Quelle: www.volkskultur.steiermark.at, „Landeschronik der Steiermark“ von Dr. Roswitha Orac-Stipperger
Zirbenland Festtagstracht
Bei der „Zirbenland Festtagstracht“ ist das Leibl aus Wollbrokat in rot, grün, blau, schwarz oder lila, der Kittel aus schwarzem, glattem Wollstoff. Die Schürze wird aus dazupassender Seide im Streifenmuster genäht. Das Leibl hat einen runden Ausschnitt, in der Mitte des Leibls ist ein Latz mit einem Lebensbaum in goldener oder silberner Farbe. Im Lebensbaum ist der für die Gegend übliche Kreuzbund. Die Bluse hat einen runden Ausschnitt, geteilt durch eine Knopflochleiste, die rechts und links mit Smokstickerei verziert ist. Der dreiviertel lange Puffärmel hat an der Armkugel Stehfalten mit Zierfalten und schließt mit Biesen ab. Am Abschluss des Ärmels ist entweder ein Bünderl oder eine Klöppelspitze.
Zirbenland Alltagstracht
Das Leibl der „Zirbenland Alltagstracht“ ist aus einfärbigem Leinen in den Farben grün, lila, blau, rot, dunkelrot oder schwarz. Der Ausschnitt ist herzförmig, der Kreuzbund aus dem Schürzenstoff gearbeitet. Der dazupassende Kittel wird aus harmonisch dazupassendem gemustertem Baumwollstoff gefertigt. Die Schürze im Streif ist blau, lila, grau oder schwarz. Die Bluse hat einen runden Ausschnitt, geteilt durch eine Knopflochleiste, die rechts und links mit Smokstickerei verziert ist. Der Puffärmel hat an der Armkugel Stehfalten mit Zierfalten und schließt mit Biesen ab.
Obdacher Sonntagstracht
Das so genannte „Obdacher Gewand“ ist dem Sonntagsgewand einer Müllerstochter nachempfunden. Es wurde durch Viktor von Geramb wieder belebt. Als Stoff des Leibkittels werden Wollstoff oder Wollbrokat in satten dunklen Farben verwendet. Die Schürze ist schwarz, meist in sich gestreift. Gut erkennbar ist das Dirndl anhand der typischen gezogenen Stellen des Kittels über der Schürze.
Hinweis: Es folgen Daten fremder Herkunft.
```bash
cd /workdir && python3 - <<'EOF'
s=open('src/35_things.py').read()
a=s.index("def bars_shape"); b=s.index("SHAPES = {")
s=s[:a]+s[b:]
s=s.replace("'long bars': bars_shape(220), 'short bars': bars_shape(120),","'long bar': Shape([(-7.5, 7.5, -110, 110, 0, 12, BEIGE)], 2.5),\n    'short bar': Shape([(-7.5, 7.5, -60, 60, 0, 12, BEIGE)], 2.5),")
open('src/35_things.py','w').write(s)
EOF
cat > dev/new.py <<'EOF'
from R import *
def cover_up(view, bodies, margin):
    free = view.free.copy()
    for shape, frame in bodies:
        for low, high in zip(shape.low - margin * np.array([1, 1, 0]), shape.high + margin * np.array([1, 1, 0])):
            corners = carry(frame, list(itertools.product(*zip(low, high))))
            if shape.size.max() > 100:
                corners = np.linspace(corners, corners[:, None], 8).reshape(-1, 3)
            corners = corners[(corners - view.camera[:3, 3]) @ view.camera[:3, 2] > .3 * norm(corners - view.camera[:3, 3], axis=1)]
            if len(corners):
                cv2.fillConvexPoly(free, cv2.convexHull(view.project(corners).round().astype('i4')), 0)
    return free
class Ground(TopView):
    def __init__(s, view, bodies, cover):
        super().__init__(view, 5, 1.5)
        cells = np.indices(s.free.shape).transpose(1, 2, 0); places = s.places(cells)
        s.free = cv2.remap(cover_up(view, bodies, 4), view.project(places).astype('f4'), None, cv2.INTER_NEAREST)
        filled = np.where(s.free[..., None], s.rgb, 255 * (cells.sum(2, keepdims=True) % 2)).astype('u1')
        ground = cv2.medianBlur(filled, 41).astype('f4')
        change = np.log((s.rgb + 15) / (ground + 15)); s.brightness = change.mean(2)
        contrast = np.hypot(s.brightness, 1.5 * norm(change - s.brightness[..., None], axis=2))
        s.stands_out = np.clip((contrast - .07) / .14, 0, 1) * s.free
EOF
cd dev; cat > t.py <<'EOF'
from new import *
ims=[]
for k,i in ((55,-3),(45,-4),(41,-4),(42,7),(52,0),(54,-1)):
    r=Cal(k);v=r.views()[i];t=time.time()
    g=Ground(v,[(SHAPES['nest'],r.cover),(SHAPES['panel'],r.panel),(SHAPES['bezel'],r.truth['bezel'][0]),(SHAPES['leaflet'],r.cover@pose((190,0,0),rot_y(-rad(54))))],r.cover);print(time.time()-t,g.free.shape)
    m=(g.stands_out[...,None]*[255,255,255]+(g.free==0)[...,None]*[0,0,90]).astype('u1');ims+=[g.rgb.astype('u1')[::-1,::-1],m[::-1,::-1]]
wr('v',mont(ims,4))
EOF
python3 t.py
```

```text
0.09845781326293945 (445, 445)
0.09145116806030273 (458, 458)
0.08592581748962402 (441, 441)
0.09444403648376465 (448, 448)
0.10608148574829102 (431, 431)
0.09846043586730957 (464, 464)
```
Judenburger Bürgerinnentracht
Die „Judenburger Bürgerinnentracht“ ist eine Sonntags- und Festtagstracht, die für das gesamte obere Murgebiet, besonders aber im Umkreis von Judenburg bedeutend ist. Sie wurde anhand von Originalstücken aus den 1830er Jahren sowie durch bildliche Darstellungen erneuert. Aufgrund der überlieferten Goldbortenzier kann man dieses Dirndl als Bürgerinnentracht zuordnen. Verwendet werden reiner Seidenbrokat oder Seidenbrokat mit Wollstoff gemischt in den Farben braun, schwarz dunkelrot oder grün. Die Schürze ist in schwarz, blau, grau, braun, violett oder lila gehalten.
St. Anna-Lavantegger Sonntagstracht
Gefertigt wird die wadenlange „Lavantegger Sonntagstracht“ aus Wollbrokat oder Wollstoff, es ist aber auch Seide oder Seidenbrokat möglich. An Farben sind alle Rottöne bis violett außer rosa und alle Grüntöne sowie braun möglich. Der Kittel ist schwarz und glatt, die gestreifte Schürze ist silbergrau oder anthrazitfarben. Die Bluse mit rundem Halsausschnitt ist eine einfache weiße Dirndlbluse mit dreiviertellangen oder langen Ärmeln.